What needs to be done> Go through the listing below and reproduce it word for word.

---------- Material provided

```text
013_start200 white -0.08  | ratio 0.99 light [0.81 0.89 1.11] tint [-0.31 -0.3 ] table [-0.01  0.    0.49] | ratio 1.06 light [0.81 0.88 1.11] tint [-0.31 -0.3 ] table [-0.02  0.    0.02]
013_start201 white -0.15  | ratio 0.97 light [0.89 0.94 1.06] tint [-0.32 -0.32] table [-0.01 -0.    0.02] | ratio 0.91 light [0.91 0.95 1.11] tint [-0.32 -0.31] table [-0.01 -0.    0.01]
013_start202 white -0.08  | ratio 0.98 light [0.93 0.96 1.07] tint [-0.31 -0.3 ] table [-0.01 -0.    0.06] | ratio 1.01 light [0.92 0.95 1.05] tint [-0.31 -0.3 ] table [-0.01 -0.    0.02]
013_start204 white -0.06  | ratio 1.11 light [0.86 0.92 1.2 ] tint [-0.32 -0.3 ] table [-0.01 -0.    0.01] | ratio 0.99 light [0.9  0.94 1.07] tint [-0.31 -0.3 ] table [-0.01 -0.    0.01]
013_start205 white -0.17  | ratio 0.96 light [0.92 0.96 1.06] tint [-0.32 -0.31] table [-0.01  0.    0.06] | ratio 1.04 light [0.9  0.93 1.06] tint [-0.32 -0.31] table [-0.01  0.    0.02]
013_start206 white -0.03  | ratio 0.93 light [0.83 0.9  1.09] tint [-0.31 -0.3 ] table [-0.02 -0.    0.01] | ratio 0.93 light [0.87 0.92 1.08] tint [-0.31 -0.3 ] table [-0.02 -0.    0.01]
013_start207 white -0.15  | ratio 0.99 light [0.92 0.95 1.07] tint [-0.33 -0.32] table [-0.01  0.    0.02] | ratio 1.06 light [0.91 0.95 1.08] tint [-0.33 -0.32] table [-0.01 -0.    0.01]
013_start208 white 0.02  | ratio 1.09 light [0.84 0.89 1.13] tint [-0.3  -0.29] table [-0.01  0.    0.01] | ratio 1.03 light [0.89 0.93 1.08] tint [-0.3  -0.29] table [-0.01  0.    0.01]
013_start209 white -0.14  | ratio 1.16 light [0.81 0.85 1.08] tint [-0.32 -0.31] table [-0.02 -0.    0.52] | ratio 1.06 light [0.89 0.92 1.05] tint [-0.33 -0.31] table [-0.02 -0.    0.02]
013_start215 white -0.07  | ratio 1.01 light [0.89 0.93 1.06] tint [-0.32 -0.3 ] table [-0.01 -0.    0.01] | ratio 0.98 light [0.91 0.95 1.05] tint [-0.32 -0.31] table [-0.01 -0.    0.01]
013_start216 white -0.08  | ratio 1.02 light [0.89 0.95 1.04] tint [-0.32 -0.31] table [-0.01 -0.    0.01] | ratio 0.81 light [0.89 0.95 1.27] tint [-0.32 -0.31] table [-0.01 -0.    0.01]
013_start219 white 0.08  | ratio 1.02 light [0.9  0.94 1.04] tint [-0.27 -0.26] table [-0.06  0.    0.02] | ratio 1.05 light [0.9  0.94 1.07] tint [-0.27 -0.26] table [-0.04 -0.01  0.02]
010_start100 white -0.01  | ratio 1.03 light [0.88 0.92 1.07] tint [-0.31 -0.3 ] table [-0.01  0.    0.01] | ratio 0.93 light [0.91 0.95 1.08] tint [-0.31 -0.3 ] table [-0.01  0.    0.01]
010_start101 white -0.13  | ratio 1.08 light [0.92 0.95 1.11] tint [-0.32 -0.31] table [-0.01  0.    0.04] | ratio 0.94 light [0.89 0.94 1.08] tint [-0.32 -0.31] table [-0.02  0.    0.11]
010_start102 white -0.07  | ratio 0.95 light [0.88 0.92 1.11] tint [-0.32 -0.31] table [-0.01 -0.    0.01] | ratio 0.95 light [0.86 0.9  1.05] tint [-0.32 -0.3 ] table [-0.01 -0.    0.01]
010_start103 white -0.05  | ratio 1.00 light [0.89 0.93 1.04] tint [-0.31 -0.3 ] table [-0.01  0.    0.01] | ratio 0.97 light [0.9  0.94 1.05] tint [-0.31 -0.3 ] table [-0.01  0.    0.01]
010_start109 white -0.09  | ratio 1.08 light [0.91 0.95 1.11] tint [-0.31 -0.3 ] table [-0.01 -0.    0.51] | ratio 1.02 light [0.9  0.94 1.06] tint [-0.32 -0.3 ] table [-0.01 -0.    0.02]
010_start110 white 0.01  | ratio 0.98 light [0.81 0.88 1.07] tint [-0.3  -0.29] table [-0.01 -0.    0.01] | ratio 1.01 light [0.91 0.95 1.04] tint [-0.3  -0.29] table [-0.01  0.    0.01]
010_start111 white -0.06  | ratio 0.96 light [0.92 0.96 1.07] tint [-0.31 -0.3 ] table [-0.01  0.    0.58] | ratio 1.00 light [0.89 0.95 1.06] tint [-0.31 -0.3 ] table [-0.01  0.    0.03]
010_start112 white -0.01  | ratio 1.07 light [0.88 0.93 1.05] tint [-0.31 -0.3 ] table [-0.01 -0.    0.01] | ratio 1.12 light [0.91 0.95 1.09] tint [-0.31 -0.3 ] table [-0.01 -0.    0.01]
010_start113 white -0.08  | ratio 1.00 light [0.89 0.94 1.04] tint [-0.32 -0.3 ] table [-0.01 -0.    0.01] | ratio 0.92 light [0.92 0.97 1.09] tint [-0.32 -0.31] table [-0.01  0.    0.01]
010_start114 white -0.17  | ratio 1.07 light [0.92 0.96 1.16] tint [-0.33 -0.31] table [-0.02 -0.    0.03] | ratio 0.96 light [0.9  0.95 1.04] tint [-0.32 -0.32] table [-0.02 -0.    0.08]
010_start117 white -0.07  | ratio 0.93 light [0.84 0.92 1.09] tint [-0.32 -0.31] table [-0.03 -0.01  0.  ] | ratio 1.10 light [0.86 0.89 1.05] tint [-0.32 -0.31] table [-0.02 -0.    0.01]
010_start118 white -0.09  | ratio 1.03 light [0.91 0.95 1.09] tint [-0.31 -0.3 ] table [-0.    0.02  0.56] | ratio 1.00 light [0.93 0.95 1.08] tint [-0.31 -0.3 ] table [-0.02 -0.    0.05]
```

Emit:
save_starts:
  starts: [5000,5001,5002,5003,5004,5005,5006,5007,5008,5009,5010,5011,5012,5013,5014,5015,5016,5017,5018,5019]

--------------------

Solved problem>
```text
013_start200 white -0.08  | ratio 0.99 light [0.81 0.89 1.11] tint [-0.31 -0.3 ] table [-0.01  0.    0.49] | ratio 1.06 light [0.81 0.88 1.11] tint [-0.31 -0.3 ] table [-0.02  0.    0.02]
013_start201 white -0.15  | ratio 0.97 light [0.89 0.94 1.06] tint [-0.32 -0.32] table [-0.01 -0.    0.02] | ratio 0.91 light [0.91 0.95 1.11] tint [-0.32 -0.31] table [-0.01 -0.    0.01]
013_start202 white -0.08  | ratio 0.98 light [0.93 0.96 1.07] tint [-0.31 -0.3 ] table [-0.01 -0.    0.06] | ratio 1.01 light [0.92 0.95 1.05] tint [-0.31 -0.3 ] table [-0.01 -0.    0.02]
013_start204 white -0.06  | ratio 1.11 light [0.86 0.92 1.2 ] tint [-0.32 -0.3 ] table [-0.01 -0.    0.01] | ratio 0.99 light [0.9  0.94 1.07] tint [-0.31 -0.3 ] table [-0.01 -0.    0.01]
013_start205 white -0.17  | ratio 0.96 light [0.92 0.96 1.06] tint [-0.32 -0.31] table [-0.01  0.    0.06] | ratio 1.04 light [0.9  0.93 1.06] tint [-0.32 -0.31] table [-0.01  0.    0.02]
013_start206 white -0.03  | ratio 0.93 light [0.83 0.9  1.09] tint [-0.31 -0.3 ] table [-0.02 -0.    0.01] | ratio 0.93 light [0.87 0.92 1.08] tint [-0.31 -0.3 ] table [-0.02 -0.    0.01]
013_start207 white -0.15  | ratio 0.99 light [0.92 0.95 1.07] tint [-0.33 -0.32] table [-0.01  0.    0.02] | ratio 1.06 light [0.91 0.95 1.08] tint [-0.33 -0.32] table [-0.01 -0.    0.01]
013_start208 white 0.02  | ratio 1.09 light [0.84 0.89 1.13] tint [-0.3  -0.29] table [-0.01  0.    0.01] | ratio 1.03 light [0.89 0.93 1.08] tint [-0.3  -0.29] table [-0.01  0.    0.01]
013_start209 white -0.14  | ratio 1.16 light [0.81 0.85 1.08] tint [-0.32 -0.31] table [-0.02 -0.    0.52] | ratio 1.06 light [0.89 0.92 1.05] tint [-0.33 -0.31] table [-0.02 -0.    0.02]
013_start215 white -0.07  | ratio 1.01 light [0.89 0.93 1.06] tint [-0.32 -0.3 ] table [-0.01 -0.    0.01] | ratio 0.98 light [0.91 0.95 1.05] tint [-0.32 -0.31] table [-0.01 -0.    0.01]
013_start216 white -0.08  | ratio 1.02 light [0.89 0.95 1.04] tint [-0.32 -0.31] table [-0.01 -0.    0.01] | ratio 0.81 light [0.89 0.95 1.27] tint [-0.32 -0.31] table [-0.01 -0.    0.01]
013_start219 white 0.08  | ratio 1.02 light [0.9  0.94 1.04] tint [-0.27 -0.26] table [-0.06  0.    0.02] | ratio 1.05 light [0.9  0.94 1.07] tint [-0.27 -0.26] table [-0.04 -0.01  0.02]
010_start100 white -0.01  | ratio 1.03 light [0.88 0.92 1.07] tint [-0.31 -0.3 ] table [-0.01  0.    0.01] | ratio 0.93 light [0.91 0.95 1.08] tint [-0.31 -0.3 ] table [-0.01  0.    0.01]
010_start101 white -0.13  | ratio 1.08 light [0.92 0.95 1.11] tint [-0.32 -0.31] table [-0.01  0.    0.04] | ratio 0.94 light [0.89 0.94 1.08] tint [-0.32 -0.31] table [-0.02  0.    0.11]
010_start102 white -0.07  | ratio 0.95 light [0.88 0.92 1.11] tint [-0.32 -0.31] table [-0.01 -0.    0.01] | ratio 0.95 light [0.86 0.9  1.05] tint [-0.32 -0.3 ] table [-0.01 -0.    0.01]
010_start103 white -0.05  | ratio 1.00 light [0.89 0.93 1.04] tint [-0.31 -0.3 ] table [-0.01  0.    0.01] | ratio 0.97 light [0.9  0.94 1.05] tint [-0.31 -0.3 ] table [-0.01  0.    0.01]
010_start109 white -0.09  | ratio 1.08 light [0.91 0.95 1.11] tint [-0.31 -0.3 ] table [-0.01 -0.    0.51] | ratio 1.02 light [0.9  0.94 1.06] tint [-0.32 -0.3 ] table [-0.01 -0.    0.02]
010_start110 white 0.01  | ratio 0.98 light [0.81 0.88 1.07] tint [-0.3  -0.29] table [-0.01 -0.    0.01] | ratio 1.01 light [0.91 0.95 1.04] tint [-0.3  -0.29] table [-0.01  0.    0.01]
010_start111 white -0.06  | ratio 0.96 light [0.92 0.96 1.07] tint [-0.31 -0.3 ] table [-0.01  0.    0.58] | ratio 1.00 light [0.89 0.95 1.06] tint [-0.31 -0.3 ] table [-0.01  0.    0.03]
010_start112 white -0.01  | ratio 1.07 light [0.88 0.93 1.05] tint [-0.31 -0.3 ] table [-0.01 -0.    0.01] | ratio 1.12 light [0.91 0.95 1.09] tint [-0.31 -0.3 ] table [-0.01 -0.    0.01]
010_start113 white -0.08  | ratio 1.00 light [0.89 0.94 1.04] tint [-0.32 -0.3 ] table [-0.01 -0.    0.01] | ratio 0.92 light [0.92 0.97 1.09] tint [-0.32 -0.31] table [-0.01  0.    0.01]
010_start114 white -0.17  | ratio 1.07 light [0.92 0.96 1.16] tint [-0.33 -0.31] table [-0.02 -0.    0.03] | ratio 0.96 light [0.9  0.95 1.04] tint [-0.32 -0.32] table [-0.02 -0.    0.08]
010_start117 white -0.07  | ratio 0.93 light [0.84 0.92 1.09] tint [-0.32 -0.31] table [-0.03 -0.01  0.  ] | ratio 1.10 light [0.86 0.89 1.05] tint [-0.32 -0.31] table [-0.02 -0.    0.01]
010_start118 white -0.09  | ratio 1.03 light [0.91 0.95 1.09] tint [-0.31 -0.3 ] table [-0.    0.02  0.56] | ratio 1.00 light [0.93 0.95 1.08] tint [-0.31 -0.3 ] table [-0.02 -0.    0.05]
```

Emit:
save_starts:
  starts: [5000,5001,5002,5003,5004,5005,5006,5007,5008,5009,5010,5011,5012,5013,5014,5015,5016,5017,5018,5019]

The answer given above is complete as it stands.